I managed to prove this using $\mathsf{AC}$ (countable choice is sufficient), in two ways:

Proof 1. Assume $f:\alpha\to\Bbb{R}$ is order-preseving. Let $S$ be the set of all half-open intervals of form $\left[f(\beta),f(\beta+1)\right)$ for $\beta<\alpha$. Obviously, every such interval corresponds to a unique ordinal $\beta < \alpha$ by taking its minimum, therefore $|\alpha| = |S|$. As each interval is non-empty, it contains at least one rational number; by $\mathsf{AC}$ there's a choice function $g:S\to \Bbb{Q}$, and it has to be injective. That proves $S$ is (at most) countable, and so is $\alpha$.

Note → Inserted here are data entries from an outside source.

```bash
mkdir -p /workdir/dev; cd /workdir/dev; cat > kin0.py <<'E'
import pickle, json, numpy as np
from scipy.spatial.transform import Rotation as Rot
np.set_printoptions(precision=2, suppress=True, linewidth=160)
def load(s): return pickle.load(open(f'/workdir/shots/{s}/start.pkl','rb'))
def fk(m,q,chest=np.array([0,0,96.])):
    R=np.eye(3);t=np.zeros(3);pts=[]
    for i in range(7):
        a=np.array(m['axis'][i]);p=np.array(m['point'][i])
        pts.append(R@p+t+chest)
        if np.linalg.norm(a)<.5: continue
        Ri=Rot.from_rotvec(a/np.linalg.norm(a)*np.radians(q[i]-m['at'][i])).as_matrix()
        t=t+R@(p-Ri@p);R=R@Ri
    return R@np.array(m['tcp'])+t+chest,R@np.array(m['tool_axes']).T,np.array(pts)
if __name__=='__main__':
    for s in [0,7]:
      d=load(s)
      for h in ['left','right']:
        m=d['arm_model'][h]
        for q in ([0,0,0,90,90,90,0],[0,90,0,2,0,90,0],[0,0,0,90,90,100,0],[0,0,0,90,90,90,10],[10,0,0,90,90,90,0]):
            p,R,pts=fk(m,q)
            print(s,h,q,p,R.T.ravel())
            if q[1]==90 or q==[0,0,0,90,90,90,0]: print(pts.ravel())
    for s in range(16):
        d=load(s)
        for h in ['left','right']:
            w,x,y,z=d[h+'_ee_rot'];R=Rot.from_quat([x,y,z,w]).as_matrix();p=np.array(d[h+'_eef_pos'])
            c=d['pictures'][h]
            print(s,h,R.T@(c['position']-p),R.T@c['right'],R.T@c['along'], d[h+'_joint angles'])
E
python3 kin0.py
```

Proof 2. Again, let$f:\alpha\to\Bbb{R}$ be order-preseving. Using any strictly monotone bijection $\Bbb{R}\to (0,1)$ we can assume $f[\alpha]\subseteq (0,1)$. We can obviously embed $\alpha +1$ in $(0,1]$ by sending $\alpha$ to $1$, so assume w.l.o.g. that $\alpha = \beta^+$ is a succesor ordinal, this is to use the fact that $\sup(\alpha) = \beta$. We'll now show that $A=f[\alpha]$ is sequentially closed. Let $(a_n)_{n<\omega}$ be a convergent series of elements of $A$. $(a_n)_{n<\omega}^\infty$ has a monotone subseries, $(b_n)_{n<\omega}$. If $(b_n)_{n<\omega}$ is non-increasing, since it is bounded in $(0,1)$, it converges to its infimum; but $(A,<)$ is a well-order, so the limit is $\min\{b_n\mid n<\omega\}\in A$. Otherwise, if $(b_n)_{n<\omega}$ is non-decreasing, it converges to its supremum; but $\alpha$ is closed under supremum, and therefore $A$ must be too. So, $A$ is sequentially closed, and thus, using $\mathsf{AC}$, closed. It is therefore a countable union of closed intervals. If at least one interval is non-degenarate, it contains an open sub-interval, which does not admit a minimum, contrary to the assumption that $(A,<)$ is a well-order. Therefore, $A$ is at most countable.

My questions are:

  1. Are these proofs valid (especially the second one)?
  2. Is it possible to prove it without $\mathsf{AC}$?
  3. This theorem seems closely related to Cantor-Bendixson analysis and perfect sets. Is there any proof that involves such tools?
  4. Is there some order-embedding version of Hartogs' number of a total order $(X,<)$? I.e., minimal ordinal $\alpha$ s.t. $\alpha$ cannot be embedded into $X$. Can one define it to be, analogously to Hartogs' number, the set of all ordinals that can be embedded into $X$?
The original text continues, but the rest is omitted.